In-Depth Notes on Sensory Systems

Sensory Systems Notes

Learning Objectives

1. Sensory Processing and Transduction

   • Describe events in sensory processing and actions involved in transduction: stimulus detected by receptors, followed by action potentials generated in response to that stimulus.

2. Post Transduction Terms

   • Transmission: Signal travels along afferent pathways to the CNS.
   • Projection: Information arrives in specific brain regions.
   • Interpretation and Perception: The brain modifies stimuli based on familiarity and context.

3. Location of Sensory Receptors

   • Receptors can be free nerve endings (unencapsulated) or encapsulated, and may be standalone structures differentiated based on their location.

4. Graded Potentials

   • Graded potentials vary in magnitude with stimulus strength; their amplitude determines action potential frequency.

5. Sensory Receptors Classification

   • By Location:
     • Exteroceptors: Respond to external stimuli.
     • Interoceptors: Respond to internal stimuli.
     • Proprioceptors: Indicate body orientation and position.
   • By Modality (Stimulus Type):
     • Mechanoreceptors: Detect mechanical changes like pressure or touch.
     • Chemoreceptors: Respond to chemical stimuli.
     • Photoreceptors: Respond to light.
     • Thermoreceptors: Detect temperature changes.
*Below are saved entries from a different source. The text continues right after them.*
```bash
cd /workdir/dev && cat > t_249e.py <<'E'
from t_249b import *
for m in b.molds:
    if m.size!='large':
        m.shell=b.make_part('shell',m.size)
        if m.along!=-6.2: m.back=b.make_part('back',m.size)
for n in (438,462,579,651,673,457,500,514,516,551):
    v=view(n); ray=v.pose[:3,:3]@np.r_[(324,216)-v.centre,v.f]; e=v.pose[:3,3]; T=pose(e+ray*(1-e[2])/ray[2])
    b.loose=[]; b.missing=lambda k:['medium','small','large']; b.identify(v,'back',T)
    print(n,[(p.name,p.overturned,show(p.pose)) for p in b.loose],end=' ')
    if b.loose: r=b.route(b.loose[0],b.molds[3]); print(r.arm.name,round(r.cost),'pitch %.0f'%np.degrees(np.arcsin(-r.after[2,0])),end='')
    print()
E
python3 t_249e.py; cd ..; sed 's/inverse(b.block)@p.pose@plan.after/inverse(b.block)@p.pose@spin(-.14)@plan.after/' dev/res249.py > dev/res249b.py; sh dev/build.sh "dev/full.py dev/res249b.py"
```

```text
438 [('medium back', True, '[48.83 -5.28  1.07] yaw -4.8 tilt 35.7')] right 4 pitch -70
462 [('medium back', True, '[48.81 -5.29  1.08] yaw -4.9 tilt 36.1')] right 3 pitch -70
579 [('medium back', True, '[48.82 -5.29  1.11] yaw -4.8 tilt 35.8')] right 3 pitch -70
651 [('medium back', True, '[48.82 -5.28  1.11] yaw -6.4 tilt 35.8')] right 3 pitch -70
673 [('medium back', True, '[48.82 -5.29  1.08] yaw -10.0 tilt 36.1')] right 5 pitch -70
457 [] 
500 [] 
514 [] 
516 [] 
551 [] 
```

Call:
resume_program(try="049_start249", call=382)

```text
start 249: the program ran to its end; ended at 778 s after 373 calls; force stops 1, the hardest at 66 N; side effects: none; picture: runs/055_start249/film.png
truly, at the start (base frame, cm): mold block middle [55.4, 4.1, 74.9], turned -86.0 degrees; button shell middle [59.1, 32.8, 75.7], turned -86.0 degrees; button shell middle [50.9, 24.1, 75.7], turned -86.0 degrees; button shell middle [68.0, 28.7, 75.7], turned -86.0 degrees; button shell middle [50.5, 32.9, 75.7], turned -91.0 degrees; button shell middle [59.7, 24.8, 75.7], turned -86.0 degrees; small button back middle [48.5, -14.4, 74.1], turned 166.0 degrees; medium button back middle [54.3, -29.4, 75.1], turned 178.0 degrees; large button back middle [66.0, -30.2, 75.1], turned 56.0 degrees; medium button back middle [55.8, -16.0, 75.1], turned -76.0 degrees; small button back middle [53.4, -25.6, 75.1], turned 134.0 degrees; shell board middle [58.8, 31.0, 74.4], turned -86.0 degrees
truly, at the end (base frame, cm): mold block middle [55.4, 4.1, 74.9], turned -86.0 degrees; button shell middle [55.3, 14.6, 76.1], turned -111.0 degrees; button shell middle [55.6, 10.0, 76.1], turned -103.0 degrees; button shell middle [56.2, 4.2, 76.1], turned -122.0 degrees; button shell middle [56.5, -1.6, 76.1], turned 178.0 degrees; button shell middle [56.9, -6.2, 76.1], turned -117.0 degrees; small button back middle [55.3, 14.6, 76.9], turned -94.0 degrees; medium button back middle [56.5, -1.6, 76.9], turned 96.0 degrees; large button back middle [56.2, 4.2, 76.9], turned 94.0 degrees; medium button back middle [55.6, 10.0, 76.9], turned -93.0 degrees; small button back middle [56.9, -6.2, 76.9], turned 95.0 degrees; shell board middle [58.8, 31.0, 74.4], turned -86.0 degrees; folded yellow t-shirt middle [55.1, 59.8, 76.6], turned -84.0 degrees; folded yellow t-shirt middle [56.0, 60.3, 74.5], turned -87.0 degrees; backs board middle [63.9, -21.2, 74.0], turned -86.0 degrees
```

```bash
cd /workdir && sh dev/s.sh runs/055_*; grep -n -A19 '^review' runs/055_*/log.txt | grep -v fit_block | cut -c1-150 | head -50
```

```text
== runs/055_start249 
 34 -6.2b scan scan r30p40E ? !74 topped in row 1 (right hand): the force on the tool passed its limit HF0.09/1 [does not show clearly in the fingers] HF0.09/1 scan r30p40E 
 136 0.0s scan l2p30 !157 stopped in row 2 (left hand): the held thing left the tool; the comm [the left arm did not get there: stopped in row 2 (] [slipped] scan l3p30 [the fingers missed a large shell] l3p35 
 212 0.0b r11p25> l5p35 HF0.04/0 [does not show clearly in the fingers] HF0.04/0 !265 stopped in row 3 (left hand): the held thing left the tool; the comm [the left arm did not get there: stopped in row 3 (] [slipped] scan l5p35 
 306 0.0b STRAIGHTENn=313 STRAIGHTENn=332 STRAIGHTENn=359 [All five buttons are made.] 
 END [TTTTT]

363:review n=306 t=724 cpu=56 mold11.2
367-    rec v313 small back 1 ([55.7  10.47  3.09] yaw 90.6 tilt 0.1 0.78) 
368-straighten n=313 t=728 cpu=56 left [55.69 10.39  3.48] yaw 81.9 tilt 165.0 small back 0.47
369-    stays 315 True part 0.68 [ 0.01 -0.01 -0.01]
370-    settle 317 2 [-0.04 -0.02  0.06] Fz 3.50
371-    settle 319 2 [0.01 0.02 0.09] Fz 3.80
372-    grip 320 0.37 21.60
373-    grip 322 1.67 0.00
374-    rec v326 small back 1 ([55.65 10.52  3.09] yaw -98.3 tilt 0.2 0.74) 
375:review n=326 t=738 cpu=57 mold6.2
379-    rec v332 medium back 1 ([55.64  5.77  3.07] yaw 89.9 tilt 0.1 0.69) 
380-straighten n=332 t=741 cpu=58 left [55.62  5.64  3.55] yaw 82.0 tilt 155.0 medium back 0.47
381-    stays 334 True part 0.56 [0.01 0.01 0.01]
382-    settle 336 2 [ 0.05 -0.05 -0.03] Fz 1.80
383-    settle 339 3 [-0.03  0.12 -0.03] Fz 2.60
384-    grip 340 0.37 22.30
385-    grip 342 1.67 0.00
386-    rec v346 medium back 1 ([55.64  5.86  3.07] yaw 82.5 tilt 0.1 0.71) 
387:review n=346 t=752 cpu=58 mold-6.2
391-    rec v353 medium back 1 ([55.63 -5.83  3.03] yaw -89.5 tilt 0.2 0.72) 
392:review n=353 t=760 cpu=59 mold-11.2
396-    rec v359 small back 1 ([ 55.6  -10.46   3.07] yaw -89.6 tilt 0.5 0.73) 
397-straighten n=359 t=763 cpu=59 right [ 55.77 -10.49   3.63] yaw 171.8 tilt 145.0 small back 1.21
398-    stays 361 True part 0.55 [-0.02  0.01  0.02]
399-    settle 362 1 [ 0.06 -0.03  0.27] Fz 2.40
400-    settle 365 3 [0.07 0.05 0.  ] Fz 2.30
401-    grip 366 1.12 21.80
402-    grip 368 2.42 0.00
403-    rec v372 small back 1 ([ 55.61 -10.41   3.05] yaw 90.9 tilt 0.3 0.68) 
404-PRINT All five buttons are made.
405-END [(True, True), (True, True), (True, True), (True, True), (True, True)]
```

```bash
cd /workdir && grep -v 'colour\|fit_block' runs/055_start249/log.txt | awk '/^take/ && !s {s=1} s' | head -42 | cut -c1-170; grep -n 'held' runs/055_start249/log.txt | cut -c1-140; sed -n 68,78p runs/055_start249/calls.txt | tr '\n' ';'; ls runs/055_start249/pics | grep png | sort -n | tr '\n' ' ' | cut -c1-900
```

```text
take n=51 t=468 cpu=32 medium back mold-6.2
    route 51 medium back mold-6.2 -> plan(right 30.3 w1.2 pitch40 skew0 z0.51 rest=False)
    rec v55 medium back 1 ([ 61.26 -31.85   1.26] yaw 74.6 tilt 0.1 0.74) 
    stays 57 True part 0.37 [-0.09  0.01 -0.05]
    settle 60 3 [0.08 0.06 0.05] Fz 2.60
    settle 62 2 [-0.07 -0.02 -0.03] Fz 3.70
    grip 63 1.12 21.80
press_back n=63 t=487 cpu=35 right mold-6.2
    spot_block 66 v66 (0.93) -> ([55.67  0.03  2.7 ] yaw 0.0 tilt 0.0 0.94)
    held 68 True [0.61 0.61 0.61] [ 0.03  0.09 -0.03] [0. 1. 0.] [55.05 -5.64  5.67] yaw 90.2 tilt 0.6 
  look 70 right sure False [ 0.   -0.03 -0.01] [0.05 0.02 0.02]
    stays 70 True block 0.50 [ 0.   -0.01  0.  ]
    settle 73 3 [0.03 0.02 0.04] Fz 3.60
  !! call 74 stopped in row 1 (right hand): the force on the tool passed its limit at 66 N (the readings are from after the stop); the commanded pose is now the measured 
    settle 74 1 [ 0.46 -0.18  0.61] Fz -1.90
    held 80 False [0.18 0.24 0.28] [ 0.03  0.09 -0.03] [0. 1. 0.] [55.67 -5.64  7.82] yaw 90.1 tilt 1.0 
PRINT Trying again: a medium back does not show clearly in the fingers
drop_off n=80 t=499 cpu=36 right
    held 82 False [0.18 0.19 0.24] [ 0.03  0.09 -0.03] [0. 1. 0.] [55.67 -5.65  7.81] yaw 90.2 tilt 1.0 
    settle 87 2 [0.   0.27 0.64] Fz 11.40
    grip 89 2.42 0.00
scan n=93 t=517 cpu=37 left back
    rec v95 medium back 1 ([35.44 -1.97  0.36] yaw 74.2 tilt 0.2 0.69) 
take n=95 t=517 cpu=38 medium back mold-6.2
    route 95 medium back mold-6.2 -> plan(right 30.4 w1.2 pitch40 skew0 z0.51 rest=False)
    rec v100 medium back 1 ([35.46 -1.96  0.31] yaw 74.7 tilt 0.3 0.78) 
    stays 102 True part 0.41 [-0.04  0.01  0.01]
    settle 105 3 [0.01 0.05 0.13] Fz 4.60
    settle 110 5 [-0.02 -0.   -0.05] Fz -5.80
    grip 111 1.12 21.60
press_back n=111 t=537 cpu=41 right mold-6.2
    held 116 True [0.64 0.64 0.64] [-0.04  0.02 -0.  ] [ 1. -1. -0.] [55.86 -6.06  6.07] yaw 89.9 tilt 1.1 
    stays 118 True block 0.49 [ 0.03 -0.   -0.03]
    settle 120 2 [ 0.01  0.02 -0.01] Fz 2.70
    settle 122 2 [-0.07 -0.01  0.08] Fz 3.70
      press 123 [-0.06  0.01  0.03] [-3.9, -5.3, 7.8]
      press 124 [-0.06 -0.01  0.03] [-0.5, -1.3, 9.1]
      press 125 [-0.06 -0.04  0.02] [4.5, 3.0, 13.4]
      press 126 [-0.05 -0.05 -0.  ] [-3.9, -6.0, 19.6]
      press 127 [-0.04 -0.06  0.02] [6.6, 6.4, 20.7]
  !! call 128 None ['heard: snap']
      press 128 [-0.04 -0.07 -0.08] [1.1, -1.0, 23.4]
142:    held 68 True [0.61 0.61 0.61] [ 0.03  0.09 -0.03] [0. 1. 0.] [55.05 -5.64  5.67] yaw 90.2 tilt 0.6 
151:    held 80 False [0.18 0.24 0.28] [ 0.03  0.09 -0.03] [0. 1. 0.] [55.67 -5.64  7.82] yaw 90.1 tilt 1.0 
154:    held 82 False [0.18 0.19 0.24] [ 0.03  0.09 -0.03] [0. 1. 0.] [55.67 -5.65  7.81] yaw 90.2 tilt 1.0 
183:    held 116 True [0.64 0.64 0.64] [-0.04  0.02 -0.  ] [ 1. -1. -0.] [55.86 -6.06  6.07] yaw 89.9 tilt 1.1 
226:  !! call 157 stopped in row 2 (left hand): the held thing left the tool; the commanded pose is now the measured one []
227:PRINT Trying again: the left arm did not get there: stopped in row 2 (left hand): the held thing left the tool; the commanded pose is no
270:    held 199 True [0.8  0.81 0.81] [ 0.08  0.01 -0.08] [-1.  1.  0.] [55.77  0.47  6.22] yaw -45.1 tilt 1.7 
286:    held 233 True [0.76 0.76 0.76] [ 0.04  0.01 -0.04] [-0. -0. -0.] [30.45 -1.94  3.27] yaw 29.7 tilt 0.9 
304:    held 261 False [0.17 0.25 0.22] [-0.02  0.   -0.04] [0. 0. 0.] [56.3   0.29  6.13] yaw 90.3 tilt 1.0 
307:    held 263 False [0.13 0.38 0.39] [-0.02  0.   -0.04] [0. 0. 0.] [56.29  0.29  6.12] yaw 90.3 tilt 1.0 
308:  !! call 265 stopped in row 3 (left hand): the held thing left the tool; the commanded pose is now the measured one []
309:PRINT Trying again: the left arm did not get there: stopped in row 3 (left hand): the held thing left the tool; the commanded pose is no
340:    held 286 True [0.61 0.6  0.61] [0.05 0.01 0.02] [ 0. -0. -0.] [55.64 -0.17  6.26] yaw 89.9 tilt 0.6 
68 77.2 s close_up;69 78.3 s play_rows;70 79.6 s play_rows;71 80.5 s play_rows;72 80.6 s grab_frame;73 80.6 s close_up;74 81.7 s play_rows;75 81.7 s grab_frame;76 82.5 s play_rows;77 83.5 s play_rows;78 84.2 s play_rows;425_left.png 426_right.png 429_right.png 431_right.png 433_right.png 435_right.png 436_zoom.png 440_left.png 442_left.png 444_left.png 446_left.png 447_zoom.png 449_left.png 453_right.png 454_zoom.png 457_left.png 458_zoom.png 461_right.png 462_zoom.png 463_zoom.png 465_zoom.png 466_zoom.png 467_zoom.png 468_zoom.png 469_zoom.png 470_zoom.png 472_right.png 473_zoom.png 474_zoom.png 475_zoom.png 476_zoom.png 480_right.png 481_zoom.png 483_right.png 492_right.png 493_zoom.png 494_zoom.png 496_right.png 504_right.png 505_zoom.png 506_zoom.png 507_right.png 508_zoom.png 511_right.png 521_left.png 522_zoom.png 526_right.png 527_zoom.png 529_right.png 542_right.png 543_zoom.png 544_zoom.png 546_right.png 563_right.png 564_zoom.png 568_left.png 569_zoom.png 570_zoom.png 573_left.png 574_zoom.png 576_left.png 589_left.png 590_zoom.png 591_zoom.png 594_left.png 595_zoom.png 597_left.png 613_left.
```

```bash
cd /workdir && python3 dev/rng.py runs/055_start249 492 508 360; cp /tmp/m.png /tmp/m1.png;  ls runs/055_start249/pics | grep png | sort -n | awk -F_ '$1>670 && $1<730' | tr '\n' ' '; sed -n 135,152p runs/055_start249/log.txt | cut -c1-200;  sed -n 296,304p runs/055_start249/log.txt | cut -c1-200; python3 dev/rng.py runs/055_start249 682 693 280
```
6. Frequency Code vs. Population Code

   • Frequency Code: The frequency of action potentials encodes stimulus strength.
   • Population Code: The number of activated receptors contributes to signal strength.

7. Sensory Adaptation

   • Tonic Receptors: Adapt slowly; maintain consistent response to a stimulus.
   • Phasic Receptors: Adapt quickly; respond to changes in stimuli.
   • Sensory adaptation allows ignoring of non-critical stimuli.

8. Mechanoreceptors

   • Free Nerve Endings: Detect touch, pressure, pain.
   • Encapsulated Receptors: Include:
     • Meissner Corpuscles: Light touch.
     • Pacinian Corpuscles: Deep pressure and vibration.
     • Ruffini Endings: Detect heavy pressure and stretching.
   • Muscle Spindles: Monitor muscle length.
   • Golgi Tendon Organs: Monitor muscle tension.

9. Human Ear Structures

   • Outer Ear: Collects sound waves (Pinna).
   • Middle Ear: Amplifies sound (malleus, incus, stapes); pressure regulation via auditory tube.
   • Inner Ear: Contains structures for hearing and equilibrium (cochlea, semicircular canals).
   • Cochlea: Converts sound waves into fluid pressure waves. Contains the Organ of Corti for mechanotransduction.

10. Pitch Detection

    • Pitch is determined by the frequency of sound waves (Hz).
    • Loudness is dictated by the amplitude of these waves.

11. Gustation Process

    • Taste buds consist of 50-150 receptor cells in different regions of the tongue and are involved in detecting sweet, sour, bitter, and umami flavors.
    • Communicated via cranial nerves.

12. Olfaction Process

    • Involves olfactory epithelium and receptor cells (bipolar) that connect to the olfactory bulb, interfacing with the brain to localize smells.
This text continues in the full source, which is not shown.